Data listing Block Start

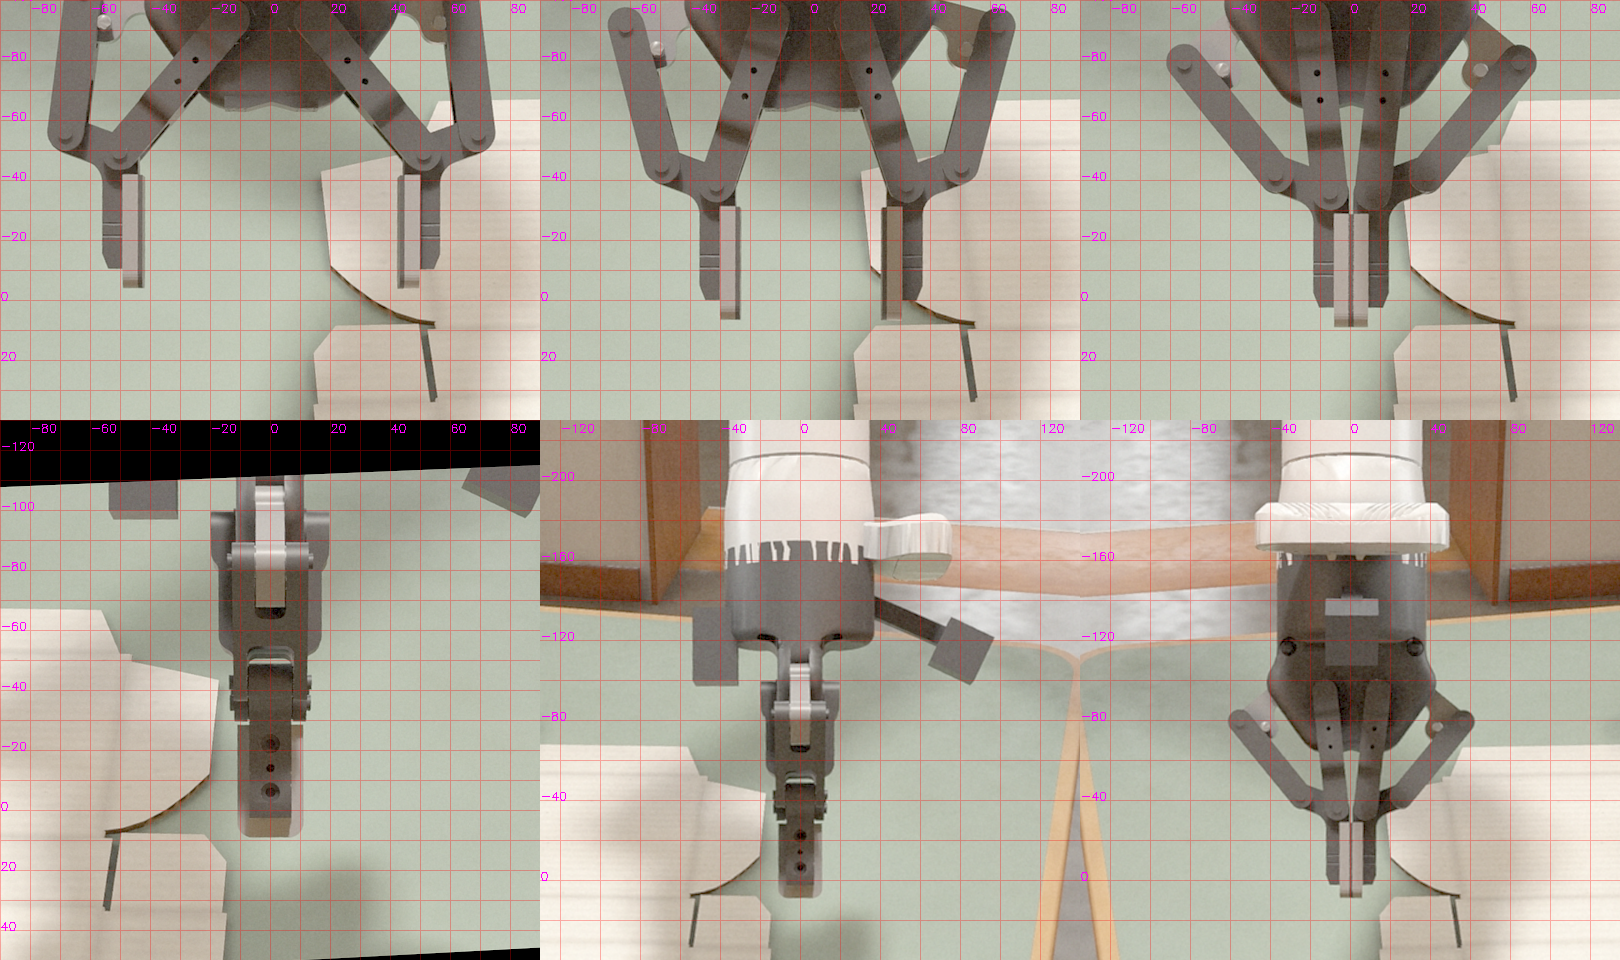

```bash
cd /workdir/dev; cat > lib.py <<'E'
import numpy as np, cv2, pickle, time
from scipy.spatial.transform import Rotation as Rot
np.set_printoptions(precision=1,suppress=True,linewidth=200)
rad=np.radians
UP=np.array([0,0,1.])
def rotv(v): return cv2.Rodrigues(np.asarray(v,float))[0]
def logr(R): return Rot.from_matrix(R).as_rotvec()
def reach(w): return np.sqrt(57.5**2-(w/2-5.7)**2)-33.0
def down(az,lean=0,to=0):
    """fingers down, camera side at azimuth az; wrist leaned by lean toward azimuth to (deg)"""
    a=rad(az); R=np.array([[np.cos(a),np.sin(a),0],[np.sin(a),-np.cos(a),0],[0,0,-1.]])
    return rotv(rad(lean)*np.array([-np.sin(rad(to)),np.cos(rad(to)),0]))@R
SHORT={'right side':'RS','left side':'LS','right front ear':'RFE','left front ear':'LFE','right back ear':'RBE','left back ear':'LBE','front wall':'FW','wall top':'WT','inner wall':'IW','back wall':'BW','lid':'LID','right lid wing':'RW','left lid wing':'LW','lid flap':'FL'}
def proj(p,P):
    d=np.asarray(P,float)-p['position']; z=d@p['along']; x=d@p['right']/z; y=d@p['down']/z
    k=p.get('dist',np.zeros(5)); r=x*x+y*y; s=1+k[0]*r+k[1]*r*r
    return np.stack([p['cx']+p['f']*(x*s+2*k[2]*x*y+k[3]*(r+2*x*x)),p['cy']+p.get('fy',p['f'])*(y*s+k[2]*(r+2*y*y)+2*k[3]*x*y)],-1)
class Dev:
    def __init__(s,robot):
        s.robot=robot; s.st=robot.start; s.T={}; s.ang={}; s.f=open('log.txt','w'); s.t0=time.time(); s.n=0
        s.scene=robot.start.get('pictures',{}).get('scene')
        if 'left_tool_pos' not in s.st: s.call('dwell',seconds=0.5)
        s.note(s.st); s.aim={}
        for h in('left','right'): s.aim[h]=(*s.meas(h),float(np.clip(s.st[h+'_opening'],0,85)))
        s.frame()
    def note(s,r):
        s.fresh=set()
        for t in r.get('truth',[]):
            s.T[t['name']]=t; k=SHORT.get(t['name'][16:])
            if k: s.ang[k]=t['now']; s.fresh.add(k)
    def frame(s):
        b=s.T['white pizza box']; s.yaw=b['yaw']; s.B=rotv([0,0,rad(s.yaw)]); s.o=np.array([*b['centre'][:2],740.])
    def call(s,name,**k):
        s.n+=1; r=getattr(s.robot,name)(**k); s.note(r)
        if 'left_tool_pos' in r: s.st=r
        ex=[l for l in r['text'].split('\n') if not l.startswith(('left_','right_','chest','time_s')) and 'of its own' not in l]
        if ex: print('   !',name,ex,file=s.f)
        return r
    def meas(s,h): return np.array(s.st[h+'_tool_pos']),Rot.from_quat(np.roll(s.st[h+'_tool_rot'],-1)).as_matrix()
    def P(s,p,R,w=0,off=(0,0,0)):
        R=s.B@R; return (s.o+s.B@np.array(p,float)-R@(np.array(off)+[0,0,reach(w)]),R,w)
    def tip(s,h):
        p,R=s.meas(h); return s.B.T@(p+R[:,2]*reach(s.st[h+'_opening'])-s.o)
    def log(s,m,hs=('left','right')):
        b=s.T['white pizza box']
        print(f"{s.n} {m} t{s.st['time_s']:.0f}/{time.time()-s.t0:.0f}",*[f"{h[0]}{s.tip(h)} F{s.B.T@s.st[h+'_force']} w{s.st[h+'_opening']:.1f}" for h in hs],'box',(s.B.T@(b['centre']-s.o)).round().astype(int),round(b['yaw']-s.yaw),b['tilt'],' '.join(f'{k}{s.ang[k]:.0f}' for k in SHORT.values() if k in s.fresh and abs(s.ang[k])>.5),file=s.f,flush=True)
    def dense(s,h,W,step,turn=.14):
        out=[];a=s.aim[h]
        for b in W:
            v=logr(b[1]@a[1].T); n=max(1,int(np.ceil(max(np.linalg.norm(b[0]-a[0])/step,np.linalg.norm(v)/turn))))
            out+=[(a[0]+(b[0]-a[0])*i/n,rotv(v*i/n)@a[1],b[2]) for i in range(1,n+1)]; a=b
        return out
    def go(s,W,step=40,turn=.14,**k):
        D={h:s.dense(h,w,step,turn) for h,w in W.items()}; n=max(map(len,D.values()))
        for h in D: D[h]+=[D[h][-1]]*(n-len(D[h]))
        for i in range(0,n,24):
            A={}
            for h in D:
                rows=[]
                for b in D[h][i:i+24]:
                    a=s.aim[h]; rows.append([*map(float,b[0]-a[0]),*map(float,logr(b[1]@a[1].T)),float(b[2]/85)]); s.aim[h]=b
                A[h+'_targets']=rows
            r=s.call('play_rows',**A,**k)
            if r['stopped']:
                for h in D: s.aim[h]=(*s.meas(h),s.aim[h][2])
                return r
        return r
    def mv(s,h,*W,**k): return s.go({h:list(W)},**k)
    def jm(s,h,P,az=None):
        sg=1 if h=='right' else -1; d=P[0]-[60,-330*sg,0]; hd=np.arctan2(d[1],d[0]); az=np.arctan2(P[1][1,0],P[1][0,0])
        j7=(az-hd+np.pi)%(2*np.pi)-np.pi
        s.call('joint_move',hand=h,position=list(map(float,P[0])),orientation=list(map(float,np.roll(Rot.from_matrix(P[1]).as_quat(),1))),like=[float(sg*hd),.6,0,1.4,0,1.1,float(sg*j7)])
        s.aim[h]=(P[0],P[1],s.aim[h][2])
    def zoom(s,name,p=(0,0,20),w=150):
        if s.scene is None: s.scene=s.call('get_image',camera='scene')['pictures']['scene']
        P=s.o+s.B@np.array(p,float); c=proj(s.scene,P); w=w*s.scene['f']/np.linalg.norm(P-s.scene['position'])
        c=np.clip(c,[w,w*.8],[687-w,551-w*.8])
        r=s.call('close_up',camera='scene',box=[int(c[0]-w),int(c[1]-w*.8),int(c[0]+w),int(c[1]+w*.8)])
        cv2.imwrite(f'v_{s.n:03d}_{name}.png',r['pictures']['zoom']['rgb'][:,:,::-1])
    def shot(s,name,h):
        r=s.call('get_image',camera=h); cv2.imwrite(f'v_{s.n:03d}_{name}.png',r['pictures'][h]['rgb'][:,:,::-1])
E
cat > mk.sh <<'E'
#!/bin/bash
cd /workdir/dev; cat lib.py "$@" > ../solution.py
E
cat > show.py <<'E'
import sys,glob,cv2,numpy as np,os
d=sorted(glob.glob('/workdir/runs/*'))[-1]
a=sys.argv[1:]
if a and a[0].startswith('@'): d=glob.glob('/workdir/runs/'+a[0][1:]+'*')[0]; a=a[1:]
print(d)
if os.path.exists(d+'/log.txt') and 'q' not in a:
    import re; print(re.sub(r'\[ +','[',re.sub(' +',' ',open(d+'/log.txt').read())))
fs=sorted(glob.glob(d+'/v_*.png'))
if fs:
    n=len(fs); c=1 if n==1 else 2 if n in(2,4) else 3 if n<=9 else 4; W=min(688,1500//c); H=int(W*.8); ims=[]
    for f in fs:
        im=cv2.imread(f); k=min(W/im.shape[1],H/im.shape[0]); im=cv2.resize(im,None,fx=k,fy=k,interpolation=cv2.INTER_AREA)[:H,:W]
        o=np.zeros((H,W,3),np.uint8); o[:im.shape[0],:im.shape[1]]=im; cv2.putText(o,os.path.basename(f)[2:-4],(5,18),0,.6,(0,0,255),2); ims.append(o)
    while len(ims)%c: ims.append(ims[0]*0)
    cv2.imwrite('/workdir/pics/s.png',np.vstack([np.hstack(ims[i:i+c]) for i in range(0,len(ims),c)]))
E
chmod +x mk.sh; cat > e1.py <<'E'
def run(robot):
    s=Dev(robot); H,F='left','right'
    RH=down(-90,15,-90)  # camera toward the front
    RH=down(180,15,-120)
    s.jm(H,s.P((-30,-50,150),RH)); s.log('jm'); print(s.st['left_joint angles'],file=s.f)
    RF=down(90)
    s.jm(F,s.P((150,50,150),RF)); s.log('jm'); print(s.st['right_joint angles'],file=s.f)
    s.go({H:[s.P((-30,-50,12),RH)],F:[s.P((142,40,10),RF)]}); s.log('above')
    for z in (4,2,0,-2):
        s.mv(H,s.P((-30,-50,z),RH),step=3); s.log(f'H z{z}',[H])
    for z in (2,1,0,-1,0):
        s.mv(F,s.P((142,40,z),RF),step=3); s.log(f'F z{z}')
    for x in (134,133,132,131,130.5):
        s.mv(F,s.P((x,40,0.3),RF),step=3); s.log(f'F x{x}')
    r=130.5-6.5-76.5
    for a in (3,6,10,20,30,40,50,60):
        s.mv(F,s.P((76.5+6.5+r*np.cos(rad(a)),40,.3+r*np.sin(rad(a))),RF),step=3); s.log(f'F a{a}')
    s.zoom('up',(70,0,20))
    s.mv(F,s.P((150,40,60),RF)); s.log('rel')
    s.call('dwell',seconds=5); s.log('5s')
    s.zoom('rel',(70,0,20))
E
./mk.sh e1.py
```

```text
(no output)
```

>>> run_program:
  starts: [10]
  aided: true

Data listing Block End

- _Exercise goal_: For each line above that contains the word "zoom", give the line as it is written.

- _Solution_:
    def zoom(s,name,p=(0,0,20),w=150):
        cv2.imwrite(f'v_{s.n:03d}_{name}.png',r['pictures']['zoom']['rgb'][:,:,::-1])
    s.zoom('up',(70,0,20))
    s.zoom('rel',(70,0,20))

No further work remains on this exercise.